Doesn't this slow down my code in comparison with yours?
Or is there a reason to insert them?

removed xmm6 ( to make it simpler  :biggrin: )
Code: [Select]
XMMatrixTransposeM PROC
    mov         eax,offset MatrixIn
    mov         ecx,offset MatrixOut

    movaps      xmm0,[eax+0]            ; [0 1 2 3]
    movaps      xmm1,[eax+16]           ; [4 5 6 7]
    movaps      xmm2,[eax+32]           ; [8 9 A B]
    movaps      xmm3,[eax+48]           ; [C D E F]

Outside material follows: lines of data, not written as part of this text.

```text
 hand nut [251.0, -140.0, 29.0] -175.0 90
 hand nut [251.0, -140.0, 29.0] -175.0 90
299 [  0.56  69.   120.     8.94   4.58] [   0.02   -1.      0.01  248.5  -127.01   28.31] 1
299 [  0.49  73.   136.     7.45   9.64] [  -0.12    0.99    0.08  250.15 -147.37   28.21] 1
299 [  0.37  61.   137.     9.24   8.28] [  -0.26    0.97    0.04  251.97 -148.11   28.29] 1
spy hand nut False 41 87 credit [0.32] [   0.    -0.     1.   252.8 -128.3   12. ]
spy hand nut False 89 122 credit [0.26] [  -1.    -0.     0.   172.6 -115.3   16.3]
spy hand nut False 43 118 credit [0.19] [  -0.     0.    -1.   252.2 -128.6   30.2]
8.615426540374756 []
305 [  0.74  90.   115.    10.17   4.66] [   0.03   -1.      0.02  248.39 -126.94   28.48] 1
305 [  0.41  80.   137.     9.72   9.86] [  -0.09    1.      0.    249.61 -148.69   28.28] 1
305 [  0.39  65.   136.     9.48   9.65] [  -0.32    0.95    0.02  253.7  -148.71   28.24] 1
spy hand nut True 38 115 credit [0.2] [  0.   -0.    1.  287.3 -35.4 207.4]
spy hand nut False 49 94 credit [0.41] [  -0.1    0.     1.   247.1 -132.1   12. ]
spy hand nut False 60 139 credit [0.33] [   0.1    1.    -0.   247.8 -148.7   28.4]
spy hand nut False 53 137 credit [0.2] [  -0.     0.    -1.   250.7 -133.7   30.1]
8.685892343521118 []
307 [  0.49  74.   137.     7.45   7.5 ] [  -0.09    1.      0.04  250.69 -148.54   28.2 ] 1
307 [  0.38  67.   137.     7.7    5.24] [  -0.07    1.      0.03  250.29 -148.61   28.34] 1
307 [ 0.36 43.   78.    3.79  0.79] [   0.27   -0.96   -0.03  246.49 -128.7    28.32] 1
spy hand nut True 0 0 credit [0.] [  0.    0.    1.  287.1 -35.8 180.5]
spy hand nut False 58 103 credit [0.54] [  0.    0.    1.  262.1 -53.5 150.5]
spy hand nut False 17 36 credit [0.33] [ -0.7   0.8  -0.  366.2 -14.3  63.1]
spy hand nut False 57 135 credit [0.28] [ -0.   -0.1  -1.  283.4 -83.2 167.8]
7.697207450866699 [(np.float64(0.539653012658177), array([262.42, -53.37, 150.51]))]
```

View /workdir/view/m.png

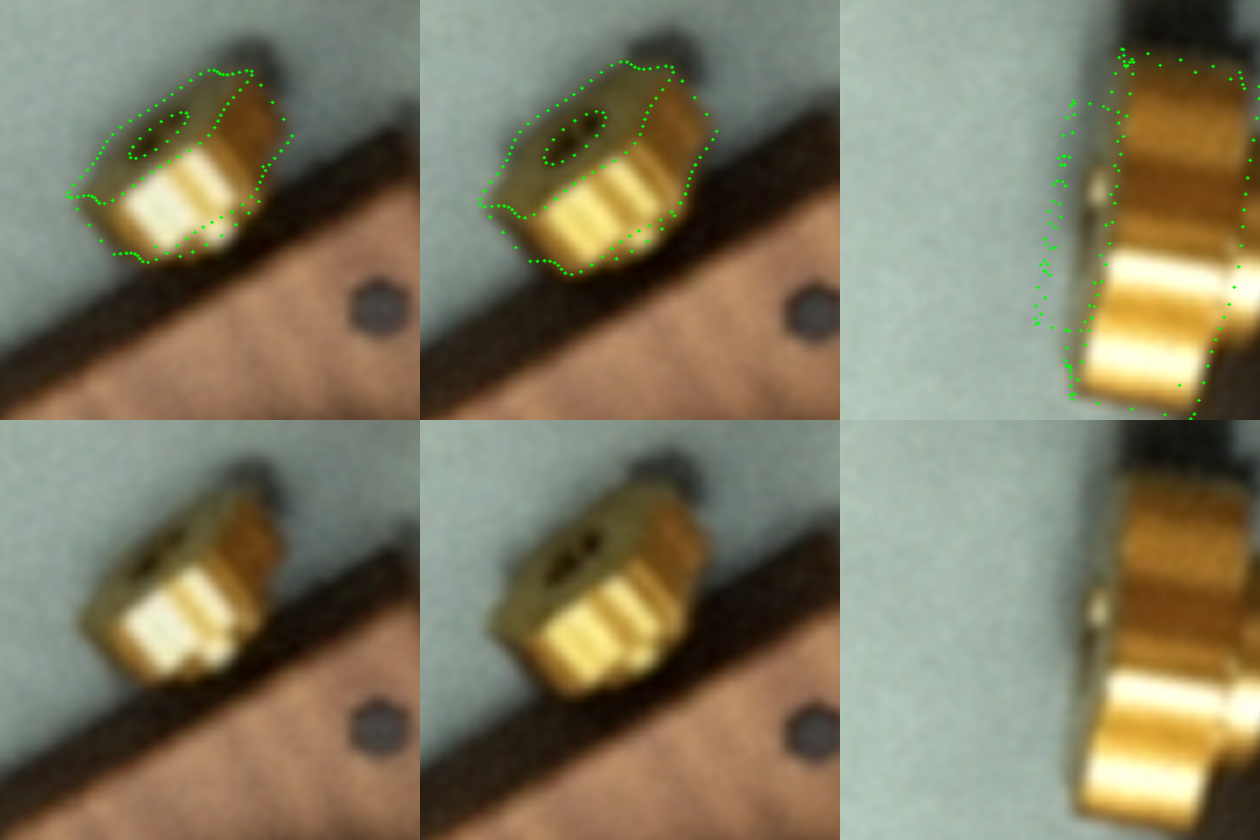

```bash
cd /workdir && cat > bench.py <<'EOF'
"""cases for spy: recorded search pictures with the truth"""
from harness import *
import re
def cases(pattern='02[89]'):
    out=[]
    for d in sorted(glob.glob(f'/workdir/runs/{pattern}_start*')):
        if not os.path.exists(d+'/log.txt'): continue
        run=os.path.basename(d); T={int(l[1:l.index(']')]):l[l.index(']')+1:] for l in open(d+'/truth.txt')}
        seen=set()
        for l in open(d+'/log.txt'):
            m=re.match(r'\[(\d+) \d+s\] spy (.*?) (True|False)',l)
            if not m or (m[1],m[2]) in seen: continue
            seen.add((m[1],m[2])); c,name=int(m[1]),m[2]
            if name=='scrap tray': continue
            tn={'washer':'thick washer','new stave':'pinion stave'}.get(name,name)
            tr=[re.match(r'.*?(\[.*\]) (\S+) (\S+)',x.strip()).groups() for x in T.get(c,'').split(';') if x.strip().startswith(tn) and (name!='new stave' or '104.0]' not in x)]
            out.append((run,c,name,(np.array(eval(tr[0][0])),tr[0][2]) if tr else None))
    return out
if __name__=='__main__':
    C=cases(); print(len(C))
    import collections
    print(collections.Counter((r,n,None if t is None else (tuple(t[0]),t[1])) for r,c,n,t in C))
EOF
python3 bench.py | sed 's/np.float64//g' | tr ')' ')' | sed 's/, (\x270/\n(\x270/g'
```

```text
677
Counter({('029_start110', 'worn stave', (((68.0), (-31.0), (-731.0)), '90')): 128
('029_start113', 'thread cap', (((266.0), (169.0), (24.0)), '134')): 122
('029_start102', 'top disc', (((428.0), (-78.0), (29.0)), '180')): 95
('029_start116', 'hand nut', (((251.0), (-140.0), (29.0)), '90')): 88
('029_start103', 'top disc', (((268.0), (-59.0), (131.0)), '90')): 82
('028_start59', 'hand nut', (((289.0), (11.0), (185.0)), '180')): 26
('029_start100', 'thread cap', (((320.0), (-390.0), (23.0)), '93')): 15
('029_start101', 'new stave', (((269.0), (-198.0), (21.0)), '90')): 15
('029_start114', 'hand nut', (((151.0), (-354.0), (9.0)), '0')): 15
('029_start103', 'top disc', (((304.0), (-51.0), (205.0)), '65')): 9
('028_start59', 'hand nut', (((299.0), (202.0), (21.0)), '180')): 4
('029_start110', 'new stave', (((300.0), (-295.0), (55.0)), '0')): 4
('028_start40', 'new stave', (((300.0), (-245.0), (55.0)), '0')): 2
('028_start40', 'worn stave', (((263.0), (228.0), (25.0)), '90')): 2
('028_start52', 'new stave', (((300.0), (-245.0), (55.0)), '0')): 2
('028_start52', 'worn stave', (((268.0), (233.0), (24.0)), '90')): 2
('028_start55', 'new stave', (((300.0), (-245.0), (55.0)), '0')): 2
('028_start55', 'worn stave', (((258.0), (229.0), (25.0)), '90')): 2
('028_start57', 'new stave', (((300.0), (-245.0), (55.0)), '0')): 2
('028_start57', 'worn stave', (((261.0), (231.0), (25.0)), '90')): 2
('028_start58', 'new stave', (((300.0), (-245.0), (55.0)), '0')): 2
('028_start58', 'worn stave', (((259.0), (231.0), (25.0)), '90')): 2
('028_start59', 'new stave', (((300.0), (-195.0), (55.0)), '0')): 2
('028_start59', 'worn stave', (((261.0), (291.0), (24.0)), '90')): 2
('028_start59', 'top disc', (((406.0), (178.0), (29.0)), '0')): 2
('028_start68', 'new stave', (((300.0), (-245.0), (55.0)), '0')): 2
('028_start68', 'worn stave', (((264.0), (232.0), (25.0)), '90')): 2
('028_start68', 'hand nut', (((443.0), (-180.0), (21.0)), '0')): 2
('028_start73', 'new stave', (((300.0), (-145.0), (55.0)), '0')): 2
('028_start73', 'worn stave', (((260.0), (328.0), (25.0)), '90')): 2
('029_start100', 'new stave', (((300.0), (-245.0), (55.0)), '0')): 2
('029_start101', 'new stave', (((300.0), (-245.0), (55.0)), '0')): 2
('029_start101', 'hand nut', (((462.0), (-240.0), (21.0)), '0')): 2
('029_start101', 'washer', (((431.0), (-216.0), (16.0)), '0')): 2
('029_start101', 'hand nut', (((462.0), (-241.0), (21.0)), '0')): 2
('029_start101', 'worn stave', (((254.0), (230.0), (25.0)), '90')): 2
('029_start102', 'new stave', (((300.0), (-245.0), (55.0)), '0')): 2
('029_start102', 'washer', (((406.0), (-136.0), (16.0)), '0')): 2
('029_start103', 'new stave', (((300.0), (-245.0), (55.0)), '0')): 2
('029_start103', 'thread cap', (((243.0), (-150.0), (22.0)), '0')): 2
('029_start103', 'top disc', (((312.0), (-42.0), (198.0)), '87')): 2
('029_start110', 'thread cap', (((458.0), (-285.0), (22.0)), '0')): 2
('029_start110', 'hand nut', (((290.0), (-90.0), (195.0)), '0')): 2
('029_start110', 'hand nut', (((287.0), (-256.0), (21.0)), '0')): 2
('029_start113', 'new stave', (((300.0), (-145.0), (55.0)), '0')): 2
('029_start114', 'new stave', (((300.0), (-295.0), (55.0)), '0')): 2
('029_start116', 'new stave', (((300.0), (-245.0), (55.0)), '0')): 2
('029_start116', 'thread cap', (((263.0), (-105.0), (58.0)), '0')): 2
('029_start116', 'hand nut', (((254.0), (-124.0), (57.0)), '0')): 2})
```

    movaps      xmm4,xmm0               ; [0 1 2 3]
    movaps      xmm5,xmm2               ; [8 9 A B]
    unpcklps    xmm4,xmm1               ; [0 4 1 5]
    unpcklps    xmm5,xmm3               ; [8 C 9 D]
    unpckhps    xmm0,xmm1               ; [2 6 3 7]
    unpckhps    xmm2,xmm3               ; [A E B F]
    movaps      xmm1,xmm4               ; [0 4 1 5]
    movaps      xmm3,xmm0               ; [2 6 3 7]
    movlhps     xmm4,xmm5               ; [0 4 8 C]
    movlhps     xmm3,xmm2               ; [2 6 A E]
    movhlps     xmm5,xmm1               ; [1 5 9 D]
    movhlps     xmm2,xmm0               ; [3 7 B F]

    movaps      [ecx+0],xmm4            ; [0 4 8 C]
    movaps      [ecx+16],xmm5           ; [1 5 9 D]
    movaps      [ecx+32],xmm3           ; [2 6 A E]
    movaps      [ecx+48],xmm2           ; [3 7 B F]
    ret
XMMatrixTransposeM ENDP
Creative coders use backward thinking techniques as their strategy.